A Senate bill with bipartisan support could apply secondary sanctions on anyone transacting or transporting gold from Russia’s central bank holdings or selling gold in Russia. The Stop Russian Government and Oligarchs from Limiting Democracy Act, introduced this week, would look to close a “loophole” in U.S. sanctions that allows Russian oligarchs to launder money through gold, the sponsoring senators said March 8. The bill would authorize secondary sanctions to “deter the purchase of Russian gold and close this loophole that allows the Russian Federation to soften the financial impact of sanctions.”
The Office of Foreign Assets Control announced sanctions on eight Russian individuals, six entities, one water vessel and one aircraft.
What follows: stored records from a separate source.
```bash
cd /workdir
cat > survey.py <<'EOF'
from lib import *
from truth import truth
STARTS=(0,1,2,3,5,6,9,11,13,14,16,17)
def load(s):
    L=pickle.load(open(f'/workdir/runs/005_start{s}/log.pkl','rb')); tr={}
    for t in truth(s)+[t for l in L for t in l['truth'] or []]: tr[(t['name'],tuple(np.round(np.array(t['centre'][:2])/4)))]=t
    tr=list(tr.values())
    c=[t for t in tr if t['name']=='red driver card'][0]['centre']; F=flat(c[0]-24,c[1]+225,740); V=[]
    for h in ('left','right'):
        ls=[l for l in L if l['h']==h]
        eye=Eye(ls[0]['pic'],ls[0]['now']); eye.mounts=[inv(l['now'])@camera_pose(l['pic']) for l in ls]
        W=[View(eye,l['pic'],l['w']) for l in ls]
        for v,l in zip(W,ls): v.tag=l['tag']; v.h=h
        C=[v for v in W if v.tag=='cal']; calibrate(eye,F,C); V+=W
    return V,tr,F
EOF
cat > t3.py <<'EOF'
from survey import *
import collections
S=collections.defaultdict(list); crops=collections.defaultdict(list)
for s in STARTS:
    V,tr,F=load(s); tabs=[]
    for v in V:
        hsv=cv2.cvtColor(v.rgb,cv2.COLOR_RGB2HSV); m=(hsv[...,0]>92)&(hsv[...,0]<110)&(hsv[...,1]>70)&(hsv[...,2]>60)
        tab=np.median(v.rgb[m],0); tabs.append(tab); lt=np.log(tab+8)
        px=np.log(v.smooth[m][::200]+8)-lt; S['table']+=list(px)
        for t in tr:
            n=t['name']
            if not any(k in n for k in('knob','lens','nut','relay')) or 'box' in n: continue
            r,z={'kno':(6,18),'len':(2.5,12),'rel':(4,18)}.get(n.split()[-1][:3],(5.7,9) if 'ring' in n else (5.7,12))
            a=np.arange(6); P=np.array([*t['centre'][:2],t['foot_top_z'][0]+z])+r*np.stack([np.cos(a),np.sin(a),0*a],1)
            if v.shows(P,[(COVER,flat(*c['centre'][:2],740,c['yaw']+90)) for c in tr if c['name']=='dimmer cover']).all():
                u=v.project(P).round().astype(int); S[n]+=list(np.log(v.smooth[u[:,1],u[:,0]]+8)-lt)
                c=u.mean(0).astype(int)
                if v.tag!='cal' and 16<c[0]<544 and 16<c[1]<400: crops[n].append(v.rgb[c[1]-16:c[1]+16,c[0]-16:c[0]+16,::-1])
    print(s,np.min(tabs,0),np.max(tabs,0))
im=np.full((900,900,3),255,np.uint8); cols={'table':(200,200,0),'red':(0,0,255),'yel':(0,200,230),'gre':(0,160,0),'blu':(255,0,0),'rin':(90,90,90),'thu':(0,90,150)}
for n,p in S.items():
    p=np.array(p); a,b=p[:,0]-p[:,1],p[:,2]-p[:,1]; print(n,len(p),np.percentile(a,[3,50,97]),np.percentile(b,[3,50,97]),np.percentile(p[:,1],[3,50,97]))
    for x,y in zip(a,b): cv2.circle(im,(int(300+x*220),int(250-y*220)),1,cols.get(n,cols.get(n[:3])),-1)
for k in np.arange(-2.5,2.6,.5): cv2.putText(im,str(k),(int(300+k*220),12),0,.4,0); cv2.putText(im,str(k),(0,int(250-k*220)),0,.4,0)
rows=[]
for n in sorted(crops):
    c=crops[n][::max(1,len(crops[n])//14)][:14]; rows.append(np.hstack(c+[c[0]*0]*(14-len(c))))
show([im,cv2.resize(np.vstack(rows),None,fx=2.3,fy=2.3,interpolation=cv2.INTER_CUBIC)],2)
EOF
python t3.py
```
OFAC determined that the property and interests in property subject to U.S. jurisdiction of the designated persons and entities are blocked. The sanctions were pursuant to Executive Order 14024, which targets members of the Russian government, technology sector, and their families and businesses.
The EU announced new sanctions targeting the Belarusian financial sector to expand on existing restrictions on the country in response to its role in the Russian invasion of Ukraine. The new restrictions apply to three banks -- Belagroprombank, Bank Dabrabyt and the Development Bank of the Republic of Belarus, along with their Belarusian subsidiaries -- and keep them using SWIFT, the interbank messaging service.
The EU ambassador to Washington, Stavros Lambrinidis, said that settling trade irritants between the U.S. and Europe and setting up the EU-U.S. Trade and Technology Council made it easy to get a unified front on export controls done quickly after the Russian invasion of Ukraine. The TTC "ensured every player that’s important in this field could get on the phone and get it done," he said during a March 9 webinar hosted by the World Trade Center in Washington, D.C., and the Washington Intergovernmental Professional Group.
President Joe Biden issued an executive order March 9 that will require several agencies to study how cryptocurrency can be used to evade sanctions. The order, part of a “priority effort” underway by the administration to counter illegal uses of virtual currencies, comes amid concerns from lawmakers that Russia could turn to cryptocurrency to evade U.S. and global financial restrictions (see 2203030047).
The U.N. Security Council on March 7 added one entry to its ISIL (Da’esh) and al-Qaida sanctions list. Sanctions now apply to the terrorist group Khatiba al-Tawhid wal-Jihad, which operates in Syria, Turkey, Kyrgyzstan, Uzbekistan, Russia, Tajikistan, Kazakhstan, Egypt, Afghanistan and Ukraine. The State Department sanctioned the group earlier this week (see 2203070059).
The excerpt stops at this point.